- The Washington Times - Wednesday, July 5, 2006

IRAN

Allies Russia, China snubbed on deal

TEHRAN — Iran rejected calls by Russia and China for a quick response to incentives to suspend its nuclear program, indicating yesterday that it wanted to negotiate the terms of the offer.

The exchange came a day after diplomats said the U.S., Britain and France would revive a push to punish the Islamic republic if it does not suspend uranium enrichment and agree to talks on its nuclear program by next Wednesday.

Russian President Vladimir Putin said he would like talks on the incentive package to start before the July 15-17 summit of the Group of Eight leading industrialized nations.

AFGHANISTAN

Bomb rocks Kabul; five laborers slain

KABUL — A bomb hidden in a cart exploded yesterday in a crowded intersection of downtown Kabul, injuring 10 persons, and five Afghan laborers were ambushed and fatally shot on their way to a U.S. military base in the east.

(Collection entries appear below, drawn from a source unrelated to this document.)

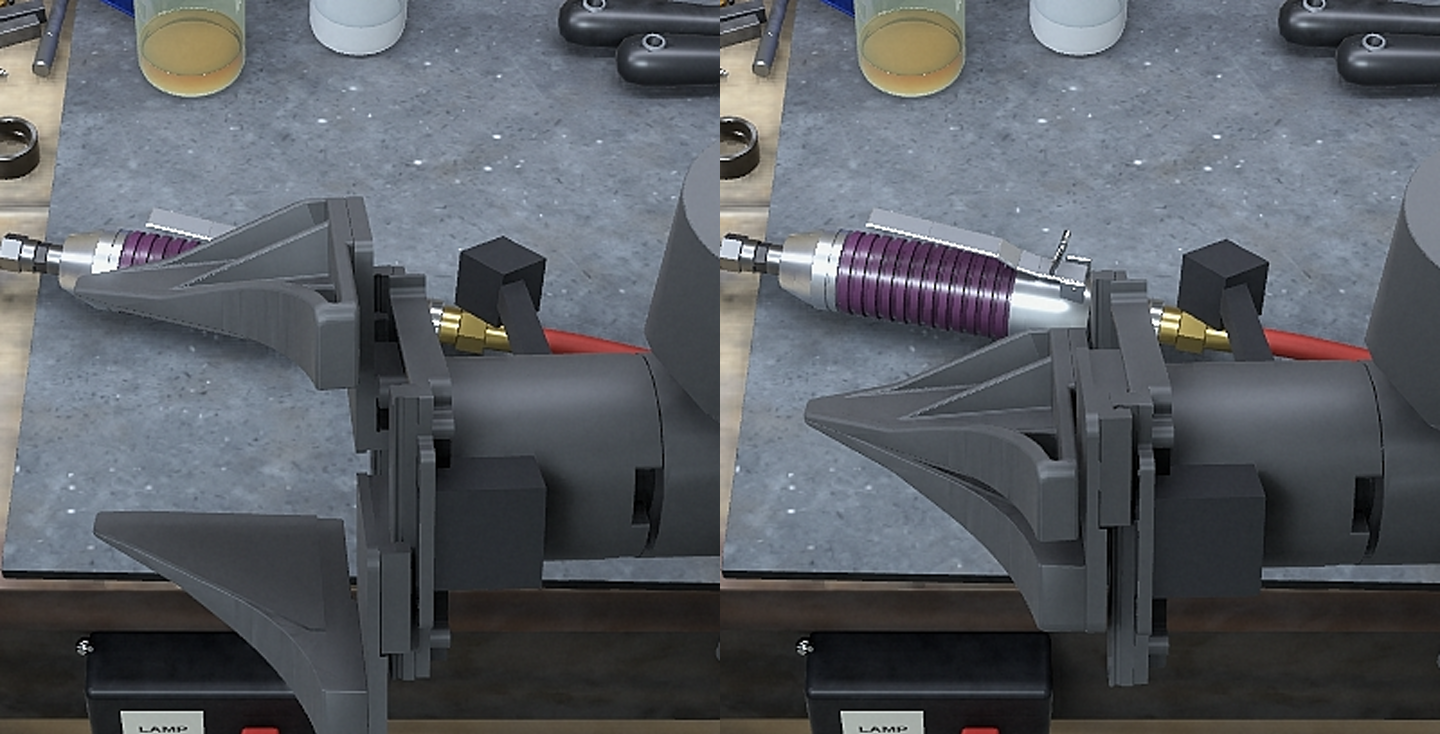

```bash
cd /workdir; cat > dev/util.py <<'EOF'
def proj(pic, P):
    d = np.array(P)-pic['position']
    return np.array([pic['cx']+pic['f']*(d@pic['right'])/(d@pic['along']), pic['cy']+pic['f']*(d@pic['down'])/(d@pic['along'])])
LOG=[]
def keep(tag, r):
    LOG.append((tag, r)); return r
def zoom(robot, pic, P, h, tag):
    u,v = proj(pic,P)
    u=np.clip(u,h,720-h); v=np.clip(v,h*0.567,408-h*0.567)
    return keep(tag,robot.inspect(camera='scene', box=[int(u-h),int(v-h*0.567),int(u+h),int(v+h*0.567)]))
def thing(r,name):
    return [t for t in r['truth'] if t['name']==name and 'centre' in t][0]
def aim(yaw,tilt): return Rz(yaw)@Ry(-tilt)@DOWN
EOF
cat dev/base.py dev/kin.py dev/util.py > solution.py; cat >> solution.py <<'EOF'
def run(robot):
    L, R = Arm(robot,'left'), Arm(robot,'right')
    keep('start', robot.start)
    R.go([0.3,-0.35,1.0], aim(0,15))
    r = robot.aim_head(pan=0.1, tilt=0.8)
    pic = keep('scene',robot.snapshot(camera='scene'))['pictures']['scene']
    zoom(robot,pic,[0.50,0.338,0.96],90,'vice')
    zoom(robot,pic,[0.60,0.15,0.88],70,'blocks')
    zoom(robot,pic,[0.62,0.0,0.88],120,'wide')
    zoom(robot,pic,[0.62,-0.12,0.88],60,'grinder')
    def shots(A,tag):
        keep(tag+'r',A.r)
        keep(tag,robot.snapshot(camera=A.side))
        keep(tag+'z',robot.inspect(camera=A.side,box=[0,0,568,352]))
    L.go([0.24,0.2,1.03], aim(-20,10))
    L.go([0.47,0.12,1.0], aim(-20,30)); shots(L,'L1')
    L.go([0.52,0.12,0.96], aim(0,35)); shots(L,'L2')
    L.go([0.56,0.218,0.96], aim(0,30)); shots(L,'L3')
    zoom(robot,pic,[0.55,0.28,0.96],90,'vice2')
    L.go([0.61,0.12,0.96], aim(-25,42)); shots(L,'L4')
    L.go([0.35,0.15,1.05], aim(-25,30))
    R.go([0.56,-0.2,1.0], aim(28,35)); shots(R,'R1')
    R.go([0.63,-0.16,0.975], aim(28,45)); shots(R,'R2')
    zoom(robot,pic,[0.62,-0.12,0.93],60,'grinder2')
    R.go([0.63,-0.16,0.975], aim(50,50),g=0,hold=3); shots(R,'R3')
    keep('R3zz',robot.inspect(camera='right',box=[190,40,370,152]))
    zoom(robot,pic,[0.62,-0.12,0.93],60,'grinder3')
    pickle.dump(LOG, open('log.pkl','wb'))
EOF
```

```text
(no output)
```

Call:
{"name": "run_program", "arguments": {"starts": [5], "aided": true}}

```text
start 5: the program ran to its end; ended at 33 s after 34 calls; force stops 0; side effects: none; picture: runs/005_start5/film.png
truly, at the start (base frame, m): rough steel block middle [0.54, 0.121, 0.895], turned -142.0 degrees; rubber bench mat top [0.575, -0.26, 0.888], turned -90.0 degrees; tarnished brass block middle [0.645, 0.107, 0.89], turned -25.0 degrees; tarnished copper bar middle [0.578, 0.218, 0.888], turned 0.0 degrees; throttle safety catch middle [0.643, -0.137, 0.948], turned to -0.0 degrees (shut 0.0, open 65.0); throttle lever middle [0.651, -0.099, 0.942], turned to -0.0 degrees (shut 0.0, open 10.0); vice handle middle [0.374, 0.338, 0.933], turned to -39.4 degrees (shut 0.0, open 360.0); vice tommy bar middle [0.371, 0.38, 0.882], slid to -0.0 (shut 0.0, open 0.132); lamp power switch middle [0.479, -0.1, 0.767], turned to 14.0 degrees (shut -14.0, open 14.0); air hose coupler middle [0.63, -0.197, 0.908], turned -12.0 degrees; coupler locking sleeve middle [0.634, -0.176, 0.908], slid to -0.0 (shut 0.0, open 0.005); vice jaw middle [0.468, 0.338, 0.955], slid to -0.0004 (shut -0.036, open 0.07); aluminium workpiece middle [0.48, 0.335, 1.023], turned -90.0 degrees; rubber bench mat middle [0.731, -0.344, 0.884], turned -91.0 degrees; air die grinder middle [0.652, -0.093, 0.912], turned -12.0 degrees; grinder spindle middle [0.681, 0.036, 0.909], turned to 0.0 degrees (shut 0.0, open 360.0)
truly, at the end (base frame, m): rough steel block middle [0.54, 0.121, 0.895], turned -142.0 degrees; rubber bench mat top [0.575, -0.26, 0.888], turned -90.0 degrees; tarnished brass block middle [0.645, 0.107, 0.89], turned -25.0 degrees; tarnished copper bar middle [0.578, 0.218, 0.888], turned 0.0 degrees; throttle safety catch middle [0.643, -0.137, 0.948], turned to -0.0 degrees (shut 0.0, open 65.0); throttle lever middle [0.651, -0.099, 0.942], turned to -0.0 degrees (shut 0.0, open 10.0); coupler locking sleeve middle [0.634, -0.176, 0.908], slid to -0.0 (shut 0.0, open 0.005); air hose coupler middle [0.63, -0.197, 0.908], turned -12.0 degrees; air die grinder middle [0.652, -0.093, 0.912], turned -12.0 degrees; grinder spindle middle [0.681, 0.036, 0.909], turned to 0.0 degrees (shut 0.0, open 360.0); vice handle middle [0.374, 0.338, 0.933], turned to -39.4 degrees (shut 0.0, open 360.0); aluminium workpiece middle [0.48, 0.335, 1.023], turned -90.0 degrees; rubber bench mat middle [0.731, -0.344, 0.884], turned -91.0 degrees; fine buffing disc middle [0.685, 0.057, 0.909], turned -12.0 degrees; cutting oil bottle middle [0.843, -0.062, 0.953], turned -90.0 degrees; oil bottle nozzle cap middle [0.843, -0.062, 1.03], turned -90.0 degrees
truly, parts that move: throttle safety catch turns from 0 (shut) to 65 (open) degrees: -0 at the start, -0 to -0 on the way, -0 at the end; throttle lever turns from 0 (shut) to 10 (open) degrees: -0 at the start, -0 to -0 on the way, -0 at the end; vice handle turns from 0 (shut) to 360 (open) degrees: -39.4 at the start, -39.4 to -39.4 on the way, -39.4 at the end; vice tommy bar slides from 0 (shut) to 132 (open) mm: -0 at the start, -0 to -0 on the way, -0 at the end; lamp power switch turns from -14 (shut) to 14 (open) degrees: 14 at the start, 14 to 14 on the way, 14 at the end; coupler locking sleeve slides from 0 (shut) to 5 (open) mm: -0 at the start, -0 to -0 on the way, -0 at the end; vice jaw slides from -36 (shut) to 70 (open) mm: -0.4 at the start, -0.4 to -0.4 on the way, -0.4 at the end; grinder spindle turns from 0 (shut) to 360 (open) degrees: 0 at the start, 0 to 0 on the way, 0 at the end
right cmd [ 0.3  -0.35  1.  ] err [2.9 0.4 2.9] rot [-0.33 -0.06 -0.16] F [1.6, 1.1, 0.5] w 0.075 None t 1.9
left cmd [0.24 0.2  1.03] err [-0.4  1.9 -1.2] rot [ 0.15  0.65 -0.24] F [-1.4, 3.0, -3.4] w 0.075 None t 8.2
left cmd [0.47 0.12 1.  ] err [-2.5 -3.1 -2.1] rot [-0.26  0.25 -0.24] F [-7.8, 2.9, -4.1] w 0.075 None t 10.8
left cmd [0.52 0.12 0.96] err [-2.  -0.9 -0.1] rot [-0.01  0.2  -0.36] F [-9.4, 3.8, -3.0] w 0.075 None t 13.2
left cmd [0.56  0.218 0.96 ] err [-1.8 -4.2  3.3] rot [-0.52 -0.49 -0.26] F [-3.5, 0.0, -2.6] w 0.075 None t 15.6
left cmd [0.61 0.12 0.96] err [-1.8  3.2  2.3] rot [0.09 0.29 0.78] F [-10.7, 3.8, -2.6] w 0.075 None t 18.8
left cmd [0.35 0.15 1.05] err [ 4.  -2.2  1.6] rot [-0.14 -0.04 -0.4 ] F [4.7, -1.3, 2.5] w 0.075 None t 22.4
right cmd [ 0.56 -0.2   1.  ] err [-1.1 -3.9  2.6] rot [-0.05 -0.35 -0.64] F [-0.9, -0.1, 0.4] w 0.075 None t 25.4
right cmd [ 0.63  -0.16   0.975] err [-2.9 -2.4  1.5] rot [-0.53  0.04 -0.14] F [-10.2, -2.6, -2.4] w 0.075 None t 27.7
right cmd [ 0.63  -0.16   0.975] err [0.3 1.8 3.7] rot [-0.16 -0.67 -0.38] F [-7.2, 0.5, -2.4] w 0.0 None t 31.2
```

The bomb had been planted in a hand cart behind a car, police said. The explosion occurred at a busy traffic intersection near the presidential palace, shattering windows of a movie theater and the nearby Justice Ministry.

SOUTH KOREA

Talks in Washington scheduled for today

SEOUL — South Korea’s national security adviser left yesterday for Washington for talks on North Korea, hours before Pyongyang fired what appeared to be a short-range missile over the East Sea/Sea of Japan.

Song Min-soon was scheduled to meet his counterpart, Stephen J. Hadley; Secretary of State Condoleezza Rice; and other officials for discussions on the North’s missile and nuclear programs, among other topics, before returning tomorrow, his office said.

The trip was planned before the North Korean missile launch yesterday.

CHINA

Hu tells Japanese he wants good ties

BEIJING — President Hu Jintao told the head of Japan’s main opposition party yesterday that he hoped the two countries could improve relations, which have been chilled by wartime history and regional rivalry.

Mr. Hu acknowledged the problems in a meeting with Ichiro Ozawa, the leader of Japan’s opposition Democratic Party, and called for more dialogue, the official Xinhua News Agency said.

China has refused to hold summits with Japanese Prime Minister Junichiro Koizumi since 2001, although they have met on the sidelines of multilateral forums.

POLAND

Remorse expressed over 1946 pogrom

KIELCE — Poland expressed remorse and shame yesterday over the notorious “Kielce pogrom” of Jewish Holocaust survivors a year after the end of World War II.

About 40 Jews, including women and children, were stoned and beaten to death by mobs in this southern city on July 4, 1946, after someone spread a false rumor that Jews had killed a Christian boy.

Marking the 60th anniversary, Polish and Jewish leaders dedicated a monument in the city and planted an oak tree in memory of the victims.

KAZAKHSTAN

President, daughter merge their parties

ALMATY — President Nursultan Nazarbayev and his daughter Dariga merged their political parties yesterday in a move that prompted speculation that she is being groomed as his heir apparent.

Mr. Nazarbayev has ruled the former Soviet state since 1989. His current term expires in 2013, when he will be 72, and he has not said who may succeed him.